08/03/14 23:19:25
>>866より
・楽園の島、売ります
幡守 香奈枝とルクレース・マッキンデール。
片や実務的な不動産デベロッパー、片や偏屈一歩手前の昆虫学・環境学の学者。
彼女らが売り物にしてるのは『委託型自然保護計画』だった。そのはずだったのだが。
小川さんの弱点がちょっと出てるはいるが長所も出てる小品。
彼の弱点は「邪悪」が描けないという点。残酷になれないという点では「天涯の砦」で失敗しているとおり。
基本的に人間が優しすぎるんだろう。
でも、おそらく同年代だろう女性作家の佐藤 亜紀があれだけ酷薄なことと比較しても、これはどういうことかと。
でもでも、場面転換と物語のスムーズさ、つまり沖方あたりがよくやる「小難しさ」というか
フレデリックポールあたりが新人作家に指摘したという、「屁理屈はわかった、わかったから物語を進めてくれ」という
SF作家独特のクドさを消化してるあたりは小川氏の面目躍如というところだ。
・セハット・デイケア保育日誌
ある日、日本から出稼ぎ(笑)に出た保育士 阪奈 麻子が出会ったのはちょっと不思議な「星の王子さま」だ。

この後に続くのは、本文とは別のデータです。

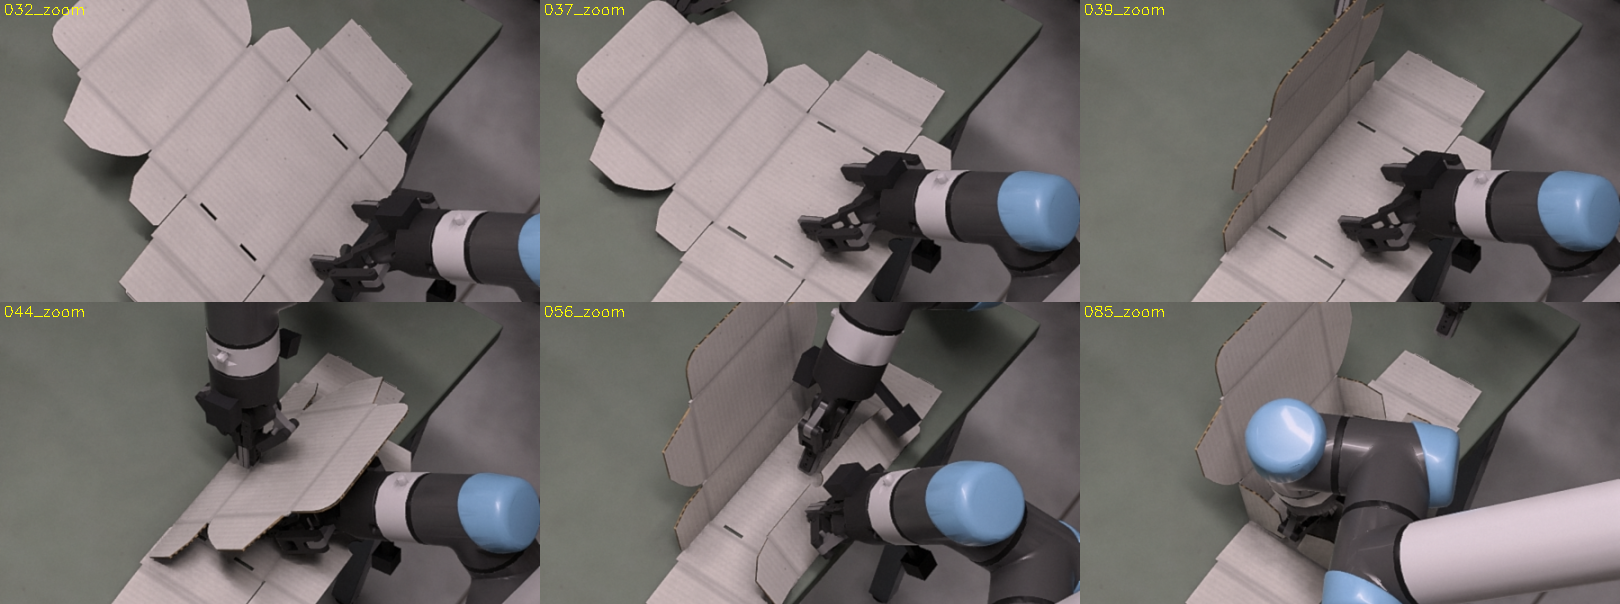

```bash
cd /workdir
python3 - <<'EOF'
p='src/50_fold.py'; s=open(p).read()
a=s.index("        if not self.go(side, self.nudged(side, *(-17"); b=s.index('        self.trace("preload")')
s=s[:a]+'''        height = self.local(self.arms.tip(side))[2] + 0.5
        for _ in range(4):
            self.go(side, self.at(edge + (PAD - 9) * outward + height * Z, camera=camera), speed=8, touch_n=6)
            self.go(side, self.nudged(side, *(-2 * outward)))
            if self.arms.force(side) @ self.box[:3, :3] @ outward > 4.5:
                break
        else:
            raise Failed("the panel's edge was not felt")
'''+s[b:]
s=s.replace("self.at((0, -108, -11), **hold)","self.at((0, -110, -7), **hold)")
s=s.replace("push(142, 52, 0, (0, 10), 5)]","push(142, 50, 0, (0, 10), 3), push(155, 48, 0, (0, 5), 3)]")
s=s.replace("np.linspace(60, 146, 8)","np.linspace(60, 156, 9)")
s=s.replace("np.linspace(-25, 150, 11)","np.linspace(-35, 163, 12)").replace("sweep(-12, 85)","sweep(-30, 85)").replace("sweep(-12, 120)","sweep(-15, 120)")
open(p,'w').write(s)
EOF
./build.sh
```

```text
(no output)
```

いっちゃん好きな作品。ヒロインがあずまんが大王の大阪っぽいのが素敵すぎる。
自分の家の裏にも保育園あって、聞き耳立てただけでも実際の保育士ってかなりの激務ちゃうんかな?って感じるんだが。
一つ一つのエピソードの発想、組み立て、さらに出てくるキャラクターの活かせ方などなど、実はかなり高難度で本作品群でもトップの物語だ。
他の物語との関連性をまったく無視したエピソードという点でもかなり高得点かと。